Yep! And that person is usually me! In fact, myself and another person volunteer to run the month's new scenarios for our store coordinators for just this very reason.

Scarab Sages 4/5

Steven Schopmeyer wrote:
You should read the scenario. It's quite good. The Handle Animal problem is a common misconception because people don't check the clause at the end of the skill description.

It's been a couple of years, so I can probably give it a read now without having flashbacks.

Silver Crusade 4/5

Steven Schopmeyer wrote:
You should read the scenario. It's quite good. The Handle Animal problem is a common misconception because people don't check the clause at the end of the skill description.

Yeah, that's a common misconception. Handle Animal CAN be used untrained most of the time. It's just for training an animal that it can't.

Shadow Lodge 4/5

My Suli had:

Bluff +10
Diplomacy +12
Sense Motive +10
And 1 rank each(with no Int mod) in various Knowledge skills

Basically, what he did was ass around with his outrageous American accent and failed to understand anything discoverywise but aced influences just by taking ten.

Scarab Sages 4/5

Fromper wrote:
Steven Schopmeyer wrote:
You should read the scenario. It's quite good. The Handle Animal problem is a common misconception because people don't check the clause at the end of the skill description.
Yeah, that's a common misconception. Handle Animal CAN be used untrained most of the time. It's just for training an animal that it can't.

I have to admit, I've never run a pet class, so I've never read the whole skill (There's a lot in there!). Just glanced over the relevant area for whatever the player is trying to do. That would have helped, since the Oracle's CHA check would have been better than an untrained Profession check, even with the +2 from Breadth of Experience.

Ok, sorry for the derail. Back to Alabastrine.

Dark Archive 4/5 5/5 ****

Muser wrote:

My Suli had:

Bluff +10
Diplomacy +12
Sense Motive +10
And 1 rank each(with no Int mod) in various Knowledge skills

Basically, what he did was ask around with his outrageous American accent and failed to understand anything discoverywise but aced influences just by taking ten.

FIFY

But, your SM+10 should have been pretty great! As well as the skills.
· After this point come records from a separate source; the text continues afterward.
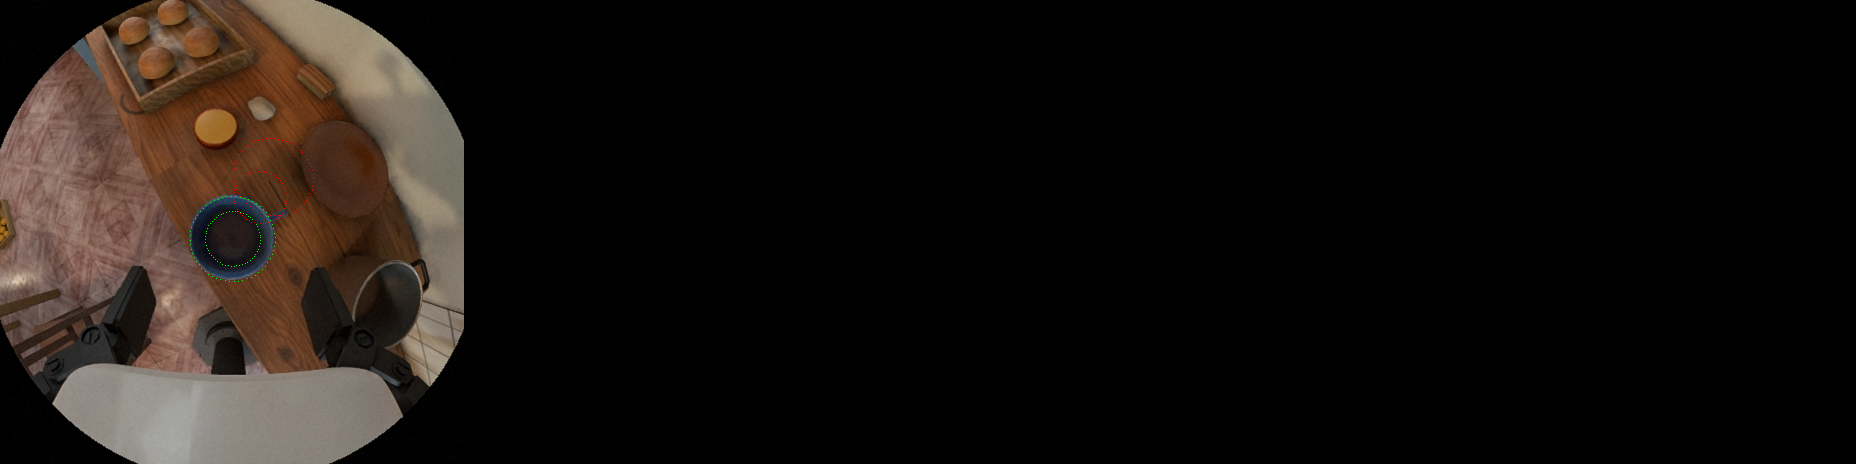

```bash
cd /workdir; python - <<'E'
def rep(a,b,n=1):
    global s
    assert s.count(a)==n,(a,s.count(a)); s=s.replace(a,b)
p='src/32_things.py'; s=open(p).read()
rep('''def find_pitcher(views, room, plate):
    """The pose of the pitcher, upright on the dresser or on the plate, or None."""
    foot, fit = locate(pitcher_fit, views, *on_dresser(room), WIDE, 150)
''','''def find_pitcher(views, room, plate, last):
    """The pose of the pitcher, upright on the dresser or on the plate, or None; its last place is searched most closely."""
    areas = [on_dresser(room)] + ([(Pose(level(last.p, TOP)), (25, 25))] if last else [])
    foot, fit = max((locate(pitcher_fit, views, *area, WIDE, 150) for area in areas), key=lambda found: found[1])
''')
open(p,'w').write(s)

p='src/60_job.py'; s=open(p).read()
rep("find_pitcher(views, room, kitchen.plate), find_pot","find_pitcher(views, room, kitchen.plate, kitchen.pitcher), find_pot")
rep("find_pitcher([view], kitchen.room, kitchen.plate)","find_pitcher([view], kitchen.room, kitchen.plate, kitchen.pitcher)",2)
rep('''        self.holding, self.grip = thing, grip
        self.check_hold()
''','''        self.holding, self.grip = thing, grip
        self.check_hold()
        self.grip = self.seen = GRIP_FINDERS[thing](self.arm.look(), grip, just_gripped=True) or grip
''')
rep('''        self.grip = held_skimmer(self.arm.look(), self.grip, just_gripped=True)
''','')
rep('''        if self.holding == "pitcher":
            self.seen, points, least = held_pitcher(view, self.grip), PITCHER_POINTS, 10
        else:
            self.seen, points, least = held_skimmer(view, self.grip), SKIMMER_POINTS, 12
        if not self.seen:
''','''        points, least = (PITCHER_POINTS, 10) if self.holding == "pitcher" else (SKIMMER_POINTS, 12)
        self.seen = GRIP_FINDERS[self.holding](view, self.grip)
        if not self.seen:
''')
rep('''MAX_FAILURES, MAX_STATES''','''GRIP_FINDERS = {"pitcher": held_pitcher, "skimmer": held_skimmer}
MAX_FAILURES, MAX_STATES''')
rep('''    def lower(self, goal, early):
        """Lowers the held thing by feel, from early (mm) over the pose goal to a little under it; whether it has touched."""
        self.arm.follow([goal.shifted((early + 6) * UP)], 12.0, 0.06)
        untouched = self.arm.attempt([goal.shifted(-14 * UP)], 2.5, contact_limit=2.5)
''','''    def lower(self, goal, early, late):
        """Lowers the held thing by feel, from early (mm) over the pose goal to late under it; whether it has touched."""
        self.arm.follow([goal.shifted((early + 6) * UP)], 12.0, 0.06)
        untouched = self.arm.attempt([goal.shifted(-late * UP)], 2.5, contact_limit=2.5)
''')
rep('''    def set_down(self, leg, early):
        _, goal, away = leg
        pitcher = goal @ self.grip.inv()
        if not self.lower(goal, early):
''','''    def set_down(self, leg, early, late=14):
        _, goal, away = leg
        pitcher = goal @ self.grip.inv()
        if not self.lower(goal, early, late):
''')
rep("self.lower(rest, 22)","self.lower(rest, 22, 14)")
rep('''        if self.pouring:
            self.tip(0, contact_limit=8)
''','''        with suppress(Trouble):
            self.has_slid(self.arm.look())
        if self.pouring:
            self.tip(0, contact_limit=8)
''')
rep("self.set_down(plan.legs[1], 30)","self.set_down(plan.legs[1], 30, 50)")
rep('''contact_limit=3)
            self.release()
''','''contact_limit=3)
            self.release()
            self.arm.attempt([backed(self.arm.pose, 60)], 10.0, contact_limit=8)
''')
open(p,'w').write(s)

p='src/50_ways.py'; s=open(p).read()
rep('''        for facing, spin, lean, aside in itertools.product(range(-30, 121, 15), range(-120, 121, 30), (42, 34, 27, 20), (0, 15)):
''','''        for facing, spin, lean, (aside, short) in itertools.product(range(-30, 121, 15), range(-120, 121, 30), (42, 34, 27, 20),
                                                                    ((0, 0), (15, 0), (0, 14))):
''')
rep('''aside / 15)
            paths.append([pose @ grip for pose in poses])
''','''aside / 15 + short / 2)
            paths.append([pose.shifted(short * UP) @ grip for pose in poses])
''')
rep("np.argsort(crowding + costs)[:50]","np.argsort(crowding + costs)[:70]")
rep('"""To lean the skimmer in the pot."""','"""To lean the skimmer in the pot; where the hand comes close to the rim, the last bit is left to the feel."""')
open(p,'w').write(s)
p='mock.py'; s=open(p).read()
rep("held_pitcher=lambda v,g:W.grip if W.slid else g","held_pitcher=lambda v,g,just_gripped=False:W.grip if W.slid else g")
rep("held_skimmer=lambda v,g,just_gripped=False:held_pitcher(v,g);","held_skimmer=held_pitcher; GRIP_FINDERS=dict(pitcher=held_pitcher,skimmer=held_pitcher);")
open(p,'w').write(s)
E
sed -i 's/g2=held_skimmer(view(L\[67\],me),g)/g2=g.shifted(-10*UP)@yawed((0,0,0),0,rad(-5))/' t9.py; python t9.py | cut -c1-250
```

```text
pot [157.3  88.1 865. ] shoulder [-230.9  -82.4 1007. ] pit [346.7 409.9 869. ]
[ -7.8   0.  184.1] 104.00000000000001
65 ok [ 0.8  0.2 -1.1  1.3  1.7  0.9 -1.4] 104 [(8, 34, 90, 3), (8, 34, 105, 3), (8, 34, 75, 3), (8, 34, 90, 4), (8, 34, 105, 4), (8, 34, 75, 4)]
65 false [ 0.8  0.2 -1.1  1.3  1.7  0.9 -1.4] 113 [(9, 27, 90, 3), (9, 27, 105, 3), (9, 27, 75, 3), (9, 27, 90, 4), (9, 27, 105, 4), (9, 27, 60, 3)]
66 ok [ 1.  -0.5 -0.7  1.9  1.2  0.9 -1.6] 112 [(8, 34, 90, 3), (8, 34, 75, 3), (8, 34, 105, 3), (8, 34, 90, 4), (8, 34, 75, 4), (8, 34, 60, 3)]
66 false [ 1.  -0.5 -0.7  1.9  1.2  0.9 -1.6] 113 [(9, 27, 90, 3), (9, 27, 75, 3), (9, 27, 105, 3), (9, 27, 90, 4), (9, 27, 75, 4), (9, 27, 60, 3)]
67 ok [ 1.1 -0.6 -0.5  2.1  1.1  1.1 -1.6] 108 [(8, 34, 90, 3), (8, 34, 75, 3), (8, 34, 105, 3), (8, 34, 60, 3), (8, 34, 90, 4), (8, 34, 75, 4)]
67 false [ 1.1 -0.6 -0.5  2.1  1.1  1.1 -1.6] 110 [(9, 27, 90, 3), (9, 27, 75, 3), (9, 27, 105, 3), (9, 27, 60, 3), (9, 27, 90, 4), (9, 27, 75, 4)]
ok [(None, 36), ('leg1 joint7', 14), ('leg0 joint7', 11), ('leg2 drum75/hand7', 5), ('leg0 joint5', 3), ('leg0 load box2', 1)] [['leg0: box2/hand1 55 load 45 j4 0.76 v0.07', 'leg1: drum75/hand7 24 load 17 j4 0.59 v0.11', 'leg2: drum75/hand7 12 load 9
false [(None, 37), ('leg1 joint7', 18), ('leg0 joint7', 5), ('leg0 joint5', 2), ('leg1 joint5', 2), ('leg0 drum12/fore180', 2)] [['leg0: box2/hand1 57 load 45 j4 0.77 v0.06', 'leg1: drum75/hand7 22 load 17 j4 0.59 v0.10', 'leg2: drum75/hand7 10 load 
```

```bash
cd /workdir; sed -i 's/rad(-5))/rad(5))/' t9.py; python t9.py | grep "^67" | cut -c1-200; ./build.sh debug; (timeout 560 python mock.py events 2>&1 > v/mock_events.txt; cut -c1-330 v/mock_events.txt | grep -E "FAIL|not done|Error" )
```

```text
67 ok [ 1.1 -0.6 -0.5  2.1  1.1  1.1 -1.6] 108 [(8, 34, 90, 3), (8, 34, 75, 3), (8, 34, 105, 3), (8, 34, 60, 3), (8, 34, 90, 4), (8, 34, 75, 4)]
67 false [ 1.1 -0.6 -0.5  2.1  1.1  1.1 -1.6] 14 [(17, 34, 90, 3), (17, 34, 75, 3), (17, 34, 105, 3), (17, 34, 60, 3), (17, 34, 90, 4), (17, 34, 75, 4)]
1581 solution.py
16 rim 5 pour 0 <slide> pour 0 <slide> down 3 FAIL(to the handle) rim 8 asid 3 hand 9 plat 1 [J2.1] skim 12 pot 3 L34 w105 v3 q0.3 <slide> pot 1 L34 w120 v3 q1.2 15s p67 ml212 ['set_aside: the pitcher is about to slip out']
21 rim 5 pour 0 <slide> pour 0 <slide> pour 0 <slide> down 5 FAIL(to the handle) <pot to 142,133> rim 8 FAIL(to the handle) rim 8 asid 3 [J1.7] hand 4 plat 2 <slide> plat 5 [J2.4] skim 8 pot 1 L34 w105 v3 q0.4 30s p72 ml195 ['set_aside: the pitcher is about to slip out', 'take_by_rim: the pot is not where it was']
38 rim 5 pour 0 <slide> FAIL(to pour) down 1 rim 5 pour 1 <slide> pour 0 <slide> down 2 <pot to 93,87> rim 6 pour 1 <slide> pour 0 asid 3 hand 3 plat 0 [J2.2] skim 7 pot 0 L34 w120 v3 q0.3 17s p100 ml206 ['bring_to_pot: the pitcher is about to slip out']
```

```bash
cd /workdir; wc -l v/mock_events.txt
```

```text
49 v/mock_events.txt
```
Sovereign Court 2/5 RPG Superstar 2009 Top 32

Ferious Thune wrote:
There are very few points in the game where you need to be playing a certain character because there's only one way of doing things. Scenarios mandating an oddball skill check are one of those ways.
I've only run into that situation once, and I'm not even sure the GM ran it correctly.

I find that almost always, when the players claim "there's only one way we could do it", then either there ARE alternatives but they haven't considered them, or the GM is overlooking something :)

Shadow Lodge 4/5

Jack Brown wrote:
Muser wrote:

My Suli had:

Bluff +10
Diplomacy +12
Sense Motive +10
And 1 rank each(with no Int mod) in various Knowledge skills

Basically, what he did was ask around with his outrageous American accent and failed to understand anything discoverywise but aced influences just by taking ten.

FIFY

No, see, he was acting like a fool aka fooling or arseing around.